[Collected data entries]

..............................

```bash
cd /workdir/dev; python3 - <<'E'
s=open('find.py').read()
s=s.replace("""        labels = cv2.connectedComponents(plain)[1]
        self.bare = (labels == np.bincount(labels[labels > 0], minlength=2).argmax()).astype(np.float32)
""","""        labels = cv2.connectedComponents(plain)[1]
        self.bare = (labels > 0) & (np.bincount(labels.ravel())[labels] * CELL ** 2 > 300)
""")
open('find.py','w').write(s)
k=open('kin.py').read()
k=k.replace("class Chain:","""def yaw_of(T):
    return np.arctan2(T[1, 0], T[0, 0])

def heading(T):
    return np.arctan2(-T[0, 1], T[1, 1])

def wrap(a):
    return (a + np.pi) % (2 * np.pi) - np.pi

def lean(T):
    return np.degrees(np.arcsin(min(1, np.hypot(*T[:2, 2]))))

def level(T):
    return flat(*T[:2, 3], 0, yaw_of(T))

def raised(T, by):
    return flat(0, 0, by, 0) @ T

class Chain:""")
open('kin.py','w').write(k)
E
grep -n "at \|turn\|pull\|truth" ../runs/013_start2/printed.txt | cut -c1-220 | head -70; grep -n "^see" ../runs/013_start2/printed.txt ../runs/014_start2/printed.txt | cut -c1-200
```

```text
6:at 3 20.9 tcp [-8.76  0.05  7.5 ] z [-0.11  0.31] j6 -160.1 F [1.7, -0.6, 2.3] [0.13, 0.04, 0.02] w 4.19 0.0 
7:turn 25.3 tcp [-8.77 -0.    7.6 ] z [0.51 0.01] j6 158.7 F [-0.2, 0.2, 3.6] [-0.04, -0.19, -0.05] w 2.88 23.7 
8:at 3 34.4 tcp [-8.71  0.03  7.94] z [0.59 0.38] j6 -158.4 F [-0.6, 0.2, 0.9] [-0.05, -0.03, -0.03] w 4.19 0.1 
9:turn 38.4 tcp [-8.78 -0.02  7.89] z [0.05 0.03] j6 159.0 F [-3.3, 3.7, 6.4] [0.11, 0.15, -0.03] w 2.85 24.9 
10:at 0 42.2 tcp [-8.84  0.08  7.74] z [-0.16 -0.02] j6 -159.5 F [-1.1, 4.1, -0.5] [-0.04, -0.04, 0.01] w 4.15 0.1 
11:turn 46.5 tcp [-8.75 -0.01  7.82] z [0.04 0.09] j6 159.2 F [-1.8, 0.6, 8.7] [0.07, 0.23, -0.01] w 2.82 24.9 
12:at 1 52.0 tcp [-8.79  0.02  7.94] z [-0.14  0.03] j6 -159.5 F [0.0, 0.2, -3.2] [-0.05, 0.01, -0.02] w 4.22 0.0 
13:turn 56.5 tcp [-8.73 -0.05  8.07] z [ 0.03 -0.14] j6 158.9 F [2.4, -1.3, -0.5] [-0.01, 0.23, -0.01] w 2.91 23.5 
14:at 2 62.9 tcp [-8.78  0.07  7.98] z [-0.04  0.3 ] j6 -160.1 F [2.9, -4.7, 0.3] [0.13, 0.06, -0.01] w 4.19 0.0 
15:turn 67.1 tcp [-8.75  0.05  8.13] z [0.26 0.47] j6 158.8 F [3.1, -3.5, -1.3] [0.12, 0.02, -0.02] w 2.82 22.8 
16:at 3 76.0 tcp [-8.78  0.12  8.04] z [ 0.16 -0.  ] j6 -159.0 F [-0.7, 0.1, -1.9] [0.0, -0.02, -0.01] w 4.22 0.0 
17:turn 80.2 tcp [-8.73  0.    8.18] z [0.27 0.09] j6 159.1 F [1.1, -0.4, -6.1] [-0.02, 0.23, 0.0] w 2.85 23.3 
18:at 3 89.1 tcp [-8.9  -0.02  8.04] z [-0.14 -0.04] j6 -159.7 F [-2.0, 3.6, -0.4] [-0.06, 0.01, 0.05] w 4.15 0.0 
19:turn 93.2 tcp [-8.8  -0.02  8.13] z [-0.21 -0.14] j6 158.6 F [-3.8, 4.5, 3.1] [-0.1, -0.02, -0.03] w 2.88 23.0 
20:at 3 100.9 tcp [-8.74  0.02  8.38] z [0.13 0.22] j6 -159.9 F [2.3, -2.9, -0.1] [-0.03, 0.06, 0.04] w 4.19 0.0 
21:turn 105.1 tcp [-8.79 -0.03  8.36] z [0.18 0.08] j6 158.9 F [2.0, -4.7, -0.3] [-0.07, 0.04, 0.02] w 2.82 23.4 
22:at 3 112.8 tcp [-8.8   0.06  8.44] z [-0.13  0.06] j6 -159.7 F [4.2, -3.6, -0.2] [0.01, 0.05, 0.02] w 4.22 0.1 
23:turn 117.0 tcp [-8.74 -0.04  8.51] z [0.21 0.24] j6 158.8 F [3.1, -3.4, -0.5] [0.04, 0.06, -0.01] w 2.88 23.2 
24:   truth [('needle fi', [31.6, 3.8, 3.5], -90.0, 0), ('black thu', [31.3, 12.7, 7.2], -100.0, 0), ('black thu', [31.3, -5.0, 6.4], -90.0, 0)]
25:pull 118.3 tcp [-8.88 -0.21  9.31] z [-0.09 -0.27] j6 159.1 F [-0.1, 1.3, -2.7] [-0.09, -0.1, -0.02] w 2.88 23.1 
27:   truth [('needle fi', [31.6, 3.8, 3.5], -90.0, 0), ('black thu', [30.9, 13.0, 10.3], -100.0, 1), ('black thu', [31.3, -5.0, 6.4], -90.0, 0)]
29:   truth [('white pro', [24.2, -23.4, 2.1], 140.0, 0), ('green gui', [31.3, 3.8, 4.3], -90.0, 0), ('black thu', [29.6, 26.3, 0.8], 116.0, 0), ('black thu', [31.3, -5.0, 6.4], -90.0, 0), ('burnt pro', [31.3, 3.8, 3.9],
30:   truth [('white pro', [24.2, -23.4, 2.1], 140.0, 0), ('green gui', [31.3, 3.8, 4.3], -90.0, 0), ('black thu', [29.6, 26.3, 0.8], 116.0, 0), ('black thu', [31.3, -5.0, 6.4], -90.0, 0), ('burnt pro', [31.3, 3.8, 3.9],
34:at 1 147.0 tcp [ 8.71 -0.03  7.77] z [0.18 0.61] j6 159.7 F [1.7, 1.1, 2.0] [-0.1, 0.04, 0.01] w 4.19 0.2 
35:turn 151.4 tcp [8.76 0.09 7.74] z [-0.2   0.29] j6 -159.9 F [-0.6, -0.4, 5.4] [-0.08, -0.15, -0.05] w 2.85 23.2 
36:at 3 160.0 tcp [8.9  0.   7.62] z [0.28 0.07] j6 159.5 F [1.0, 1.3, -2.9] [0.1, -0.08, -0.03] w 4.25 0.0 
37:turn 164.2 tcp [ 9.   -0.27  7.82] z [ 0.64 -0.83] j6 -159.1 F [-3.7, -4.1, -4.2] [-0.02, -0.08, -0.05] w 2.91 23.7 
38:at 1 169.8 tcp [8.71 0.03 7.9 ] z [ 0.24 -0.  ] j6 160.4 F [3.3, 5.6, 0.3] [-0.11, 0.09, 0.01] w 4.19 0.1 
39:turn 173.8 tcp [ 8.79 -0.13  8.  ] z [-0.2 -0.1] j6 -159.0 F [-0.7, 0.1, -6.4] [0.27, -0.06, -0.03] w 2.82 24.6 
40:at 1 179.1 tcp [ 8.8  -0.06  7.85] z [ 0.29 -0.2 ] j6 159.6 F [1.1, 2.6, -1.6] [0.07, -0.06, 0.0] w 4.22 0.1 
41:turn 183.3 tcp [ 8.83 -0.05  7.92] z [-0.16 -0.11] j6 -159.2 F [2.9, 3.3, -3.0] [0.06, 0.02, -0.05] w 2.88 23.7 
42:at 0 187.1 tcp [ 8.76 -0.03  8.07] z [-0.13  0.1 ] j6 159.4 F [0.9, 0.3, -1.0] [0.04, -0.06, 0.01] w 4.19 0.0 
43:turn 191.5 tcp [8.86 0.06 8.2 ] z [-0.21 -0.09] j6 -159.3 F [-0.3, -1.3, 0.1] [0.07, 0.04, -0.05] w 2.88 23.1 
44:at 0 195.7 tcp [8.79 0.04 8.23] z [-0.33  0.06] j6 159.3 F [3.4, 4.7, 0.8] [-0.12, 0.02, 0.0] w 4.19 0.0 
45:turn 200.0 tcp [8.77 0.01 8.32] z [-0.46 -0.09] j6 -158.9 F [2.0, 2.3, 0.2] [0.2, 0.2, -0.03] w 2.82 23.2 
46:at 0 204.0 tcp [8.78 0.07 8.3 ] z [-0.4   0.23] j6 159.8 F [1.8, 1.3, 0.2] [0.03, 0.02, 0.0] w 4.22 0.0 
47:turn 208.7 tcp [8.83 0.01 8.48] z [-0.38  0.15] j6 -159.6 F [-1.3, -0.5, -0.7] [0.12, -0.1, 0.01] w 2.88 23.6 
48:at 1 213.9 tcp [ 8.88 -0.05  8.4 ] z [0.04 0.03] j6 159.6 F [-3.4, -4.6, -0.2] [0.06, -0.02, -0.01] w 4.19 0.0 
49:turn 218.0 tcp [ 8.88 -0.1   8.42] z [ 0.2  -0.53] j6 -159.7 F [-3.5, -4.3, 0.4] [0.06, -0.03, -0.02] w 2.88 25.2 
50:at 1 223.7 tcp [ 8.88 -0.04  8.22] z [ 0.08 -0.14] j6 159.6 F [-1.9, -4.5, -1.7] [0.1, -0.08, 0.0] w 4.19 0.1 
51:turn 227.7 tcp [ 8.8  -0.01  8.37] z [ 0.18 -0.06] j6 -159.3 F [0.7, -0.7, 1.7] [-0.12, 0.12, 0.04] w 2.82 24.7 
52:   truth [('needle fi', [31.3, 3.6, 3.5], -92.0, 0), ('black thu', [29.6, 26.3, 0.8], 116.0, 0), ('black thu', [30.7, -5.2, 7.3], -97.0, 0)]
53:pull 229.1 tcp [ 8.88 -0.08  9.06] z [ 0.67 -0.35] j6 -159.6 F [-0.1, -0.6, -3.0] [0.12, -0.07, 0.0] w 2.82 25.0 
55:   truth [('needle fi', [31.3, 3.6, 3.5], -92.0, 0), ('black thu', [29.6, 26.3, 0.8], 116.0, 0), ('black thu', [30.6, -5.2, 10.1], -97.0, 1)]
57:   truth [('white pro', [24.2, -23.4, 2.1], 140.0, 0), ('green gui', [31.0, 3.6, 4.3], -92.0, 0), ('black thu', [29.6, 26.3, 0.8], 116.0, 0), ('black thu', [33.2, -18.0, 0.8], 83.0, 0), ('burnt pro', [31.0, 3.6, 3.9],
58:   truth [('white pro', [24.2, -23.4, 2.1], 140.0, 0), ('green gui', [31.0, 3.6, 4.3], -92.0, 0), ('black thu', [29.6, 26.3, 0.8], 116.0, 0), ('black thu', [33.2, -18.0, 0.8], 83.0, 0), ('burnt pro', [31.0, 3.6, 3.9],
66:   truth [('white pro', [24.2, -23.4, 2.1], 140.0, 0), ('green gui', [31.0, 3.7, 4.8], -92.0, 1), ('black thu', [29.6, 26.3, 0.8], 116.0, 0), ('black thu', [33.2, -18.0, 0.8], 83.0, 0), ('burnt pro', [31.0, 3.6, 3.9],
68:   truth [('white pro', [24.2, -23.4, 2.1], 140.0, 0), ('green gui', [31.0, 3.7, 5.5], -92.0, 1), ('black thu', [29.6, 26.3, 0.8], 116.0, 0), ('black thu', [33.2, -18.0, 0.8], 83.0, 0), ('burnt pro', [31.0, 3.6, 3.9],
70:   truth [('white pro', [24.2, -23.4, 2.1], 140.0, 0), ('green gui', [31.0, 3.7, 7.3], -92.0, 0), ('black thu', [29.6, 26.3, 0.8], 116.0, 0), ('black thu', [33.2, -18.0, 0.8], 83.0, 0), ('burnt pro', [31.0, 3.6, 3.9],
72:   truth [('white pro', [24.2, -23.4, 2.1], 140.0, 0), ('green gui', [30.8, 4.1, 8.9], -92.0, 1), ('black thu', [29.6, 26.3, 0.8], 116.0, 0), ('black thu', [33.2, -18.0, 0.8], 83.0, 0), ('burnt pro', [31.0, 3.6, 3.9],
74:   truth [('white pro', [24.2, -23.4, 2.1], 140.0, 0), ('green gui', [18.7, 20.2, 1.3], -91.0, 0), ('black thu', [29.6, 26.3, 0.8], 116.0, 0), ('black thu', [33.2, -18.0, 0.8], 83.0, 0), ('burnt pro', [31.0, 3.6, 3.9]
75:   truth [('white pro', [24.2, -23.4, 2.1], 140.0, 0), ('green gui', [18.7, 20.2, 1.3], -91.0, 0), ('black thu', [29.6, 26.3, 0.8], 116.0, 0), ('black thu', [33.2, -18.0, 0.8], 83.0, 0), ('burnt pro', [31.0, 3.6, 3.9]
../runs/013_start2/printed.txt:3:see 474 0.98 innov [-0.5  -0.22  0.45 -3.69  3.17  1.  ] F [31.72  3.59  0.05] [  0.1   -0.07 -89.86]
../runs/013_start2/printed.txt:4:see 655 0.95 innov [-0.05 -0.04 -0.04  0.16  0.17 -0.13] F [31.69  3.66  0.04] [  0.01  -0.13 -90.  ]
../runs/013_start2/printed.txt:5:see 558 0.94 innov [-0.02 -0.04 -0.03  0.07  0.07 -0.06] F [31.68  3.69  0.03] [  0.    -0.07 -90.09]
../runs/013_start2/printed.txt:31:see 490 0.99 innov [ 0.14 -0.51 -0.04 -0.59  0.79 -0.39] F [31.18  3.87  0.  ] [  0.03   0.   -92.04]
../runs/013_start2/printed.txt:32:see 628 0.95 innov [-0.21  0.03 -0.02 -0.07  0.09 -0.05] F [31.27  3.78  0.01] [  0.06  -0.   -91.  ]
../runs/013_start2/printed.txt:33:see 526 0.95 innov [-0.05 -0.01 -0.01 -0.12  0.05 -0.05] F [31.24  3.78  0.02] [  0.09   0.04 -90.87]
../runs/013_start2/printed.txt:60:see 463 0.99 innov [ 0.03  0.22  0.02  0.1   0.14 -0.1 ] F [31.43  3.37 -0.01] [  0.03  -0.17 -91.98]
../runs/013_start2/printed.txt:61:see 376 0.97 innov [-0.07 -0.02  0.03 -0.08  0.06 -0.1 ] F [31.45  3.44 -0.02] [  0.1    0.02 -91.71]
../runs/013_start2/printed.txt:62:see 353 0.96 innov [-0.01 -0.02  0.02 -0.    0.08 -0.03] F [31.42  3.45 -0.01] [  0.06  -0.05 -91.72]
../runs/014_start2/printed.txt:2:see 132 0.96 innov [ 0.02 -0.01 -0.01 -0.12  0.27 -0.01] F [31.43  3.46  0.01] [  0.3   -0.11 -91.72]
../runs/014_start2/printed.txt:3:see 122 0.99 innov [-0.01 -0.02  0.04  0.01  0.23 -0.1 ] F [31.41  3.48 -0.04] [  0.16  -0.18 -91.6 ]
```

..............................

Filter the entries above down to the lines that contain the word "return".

    return np.arctan2(T[1, 0], T[0, 0])
    return np.arctan2(-T[0, 1], T[1, 1])
    return (a + np.pi) % (2 * np.pi) - np.pi
    return np.degrees(np.arcsin(min(1, np.hypot(*T[:2, 2]))))
    return flat(*T[:2, 3], 0, yaw_of(T))
    return flat(0, 0, by, 0) @ T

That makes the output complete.